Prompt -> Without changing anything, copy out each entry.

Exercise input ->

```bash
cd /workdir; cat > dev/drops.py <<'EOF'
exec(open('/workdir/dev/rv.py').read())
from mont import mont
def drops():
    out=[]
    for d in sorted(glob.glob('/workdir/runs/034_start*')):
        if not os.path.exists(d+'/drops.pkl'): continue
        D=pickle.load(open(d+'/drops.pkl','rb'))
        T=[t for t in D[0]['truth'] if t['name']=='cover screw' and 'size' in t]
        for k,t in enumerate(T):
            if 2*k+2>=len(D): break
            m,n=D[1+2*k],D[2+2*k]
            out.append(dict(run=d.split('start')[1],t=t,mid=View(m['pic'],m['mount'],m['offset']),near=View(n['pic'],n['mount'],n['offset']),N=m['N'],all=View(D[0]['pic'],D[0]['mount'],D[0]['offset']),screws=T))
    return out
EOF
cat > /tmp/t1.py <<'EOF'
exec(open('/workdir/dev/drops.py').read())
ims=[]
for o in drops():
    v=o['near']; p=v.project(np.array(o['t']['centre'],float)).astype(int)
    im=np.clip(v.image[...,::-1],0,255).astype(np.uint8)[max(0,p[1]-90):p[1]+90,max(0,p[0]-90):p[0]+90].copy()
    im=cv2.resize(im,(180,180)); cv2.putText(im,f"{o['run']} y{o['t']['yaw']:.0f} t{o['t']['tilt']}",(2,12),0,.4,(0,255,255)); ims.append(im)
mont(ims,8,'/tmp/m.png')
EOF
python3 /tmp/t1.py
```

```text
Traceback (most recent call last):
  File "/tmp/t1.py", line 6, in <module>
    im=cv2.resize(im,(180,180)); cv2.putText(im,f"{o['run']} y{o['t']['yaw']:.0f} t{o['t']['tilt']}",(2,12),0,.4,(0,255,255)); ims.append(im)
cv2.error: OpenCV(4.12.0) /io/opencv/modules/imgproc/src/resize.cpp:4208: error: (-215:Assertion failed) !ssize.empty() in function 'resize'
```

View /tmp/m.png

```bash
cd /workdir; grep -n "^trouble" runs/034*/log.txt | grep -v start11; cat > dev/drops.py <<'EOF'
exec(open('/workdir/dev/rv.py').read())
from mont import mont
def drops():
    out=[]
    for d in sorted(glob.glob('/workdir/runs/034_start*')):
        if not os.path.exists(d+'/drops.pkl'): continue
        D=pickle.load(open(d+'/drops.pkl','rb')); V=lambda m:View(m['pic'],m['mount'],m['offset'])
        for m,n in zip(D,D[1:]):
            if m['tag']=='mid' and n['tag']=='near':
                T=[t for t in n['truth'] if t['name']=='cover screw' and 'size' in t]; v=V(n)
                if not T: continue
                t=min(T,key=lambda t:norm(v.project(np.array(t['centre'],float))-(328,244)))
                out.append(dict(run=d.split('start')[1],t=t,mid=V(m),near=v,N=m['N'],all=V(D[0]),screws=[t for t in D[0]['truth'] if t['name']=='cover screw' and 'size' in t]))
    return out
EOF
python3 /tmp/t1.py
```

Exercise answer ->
```bash
cd /workdir; cat > dev/drops.py <<'EOF'
exec(open('/workdir/dev/rv.py').read())
from mont import mont
def drops():
    out=[]
    for d in sorted(glob.glob('/workdir/runs/034_start*')):
        if not os.path.exists(d+'/drops.pkl'): continue
        D=pickle.load(open(d+'/drops.pkl','rb'))
        T=[t for t in D[0]['truth'] if t['name']=='cover screw' and 'size' in t]
        for k,t in enumerate(T):
            if 2*k+2>=len(D): break
            m,n=D[1+2*k],D[2+2*k]
            out.append(dict(run=d.split('start')[1],t=t,mid=View(m['pic'],m['mount'],m['offset']),near=View(n['pic'],n['mount'],n['offset']),N=m['N'],all=View(D[0]['pic'],D[0]['mount'],D[0]['offset']),screws=T))
    return out
EOF
cat > /tmp/t1.py <<'EOF'
exec(open('/workdir/dev/drops.py').read())
ims=[]
for o in drops():
    v=o['near']; p=v.project(np.array(o['t']['centre'],float)).astype(int)
    im=np.clip(v.image[...,::-1],0,255).astype(np.uint8)[max(0,p[1]-90):p[1]+90,max(0,p[0]-90):p[0]+90].copy()
    im=cv2.resize(im,(180,180)); cv2.putText(im,f"{o['run']} y{o['t']['yaw']:.0f} t{o['t']['tilt']}",(2,12),0,.4,(0,255,255)); ims.append(im)
mont(ims,8,'/tmp/m.png')
EOF
python3 /tmp/t1.py
```

```text
Traceback (most recent call last):
  File "/tmp/t1.py", line 6, in <module>
    im=cv2.resize(im,(180,180)); cv2.putText(im,f"{o['run']} y{o['t']['yaw']:.0f} t{o['t']['tilt']}",(2,12),0,.4,(0,255,255)); ims.append(im)
cv2.error: OpenCV(4.12.0) /io/opencv/modules/imgproc/src/resize.cpp:4208: error: (-215:Assertion failed) !ssize.empty() in function 'resize'
```

View /tmp/m.png

```bash
cd /workdir; grep -n "^trouble" runs/034*/log.txt | grep -v start11; cat > dev/drops.py <<'EOF'
exec(open('/workdir/dev/rv.py').read())
from mont import mont
def drops():
    out=[]
    for d in sorted(glob.glob('/workdir/runs/034_start*')):
        if not os.path.exists(d+'/drops.pkl'): continue
        D=pickle.load(open(d+'/drops.pkl','rb')); V=lambda m:View(m['pic'],m['mount'],m['offset'])
        for m,n in zip(D,D[1:]):
            if m['tag']=='mid' and n['tag']=='near':
                T=[t for t in n['truth'] if t['name']=='cover screw' and 'size' in t]; v=V(n)
                if not T: continue
                t=min(T,key=lambda t:norm(v.project(np.array(t['centre'],float))-(328,244)))
                out.append(dict(run=d.split('start')[1],t=t,mid=V(m),near=v,N=m['N'],all=V(D[0]),screws=[t for t in D[0]['truth'] if t['name']=='cover screw' and 'size' in t]))
    return out
EOF
python3 /tmp/t1.py
```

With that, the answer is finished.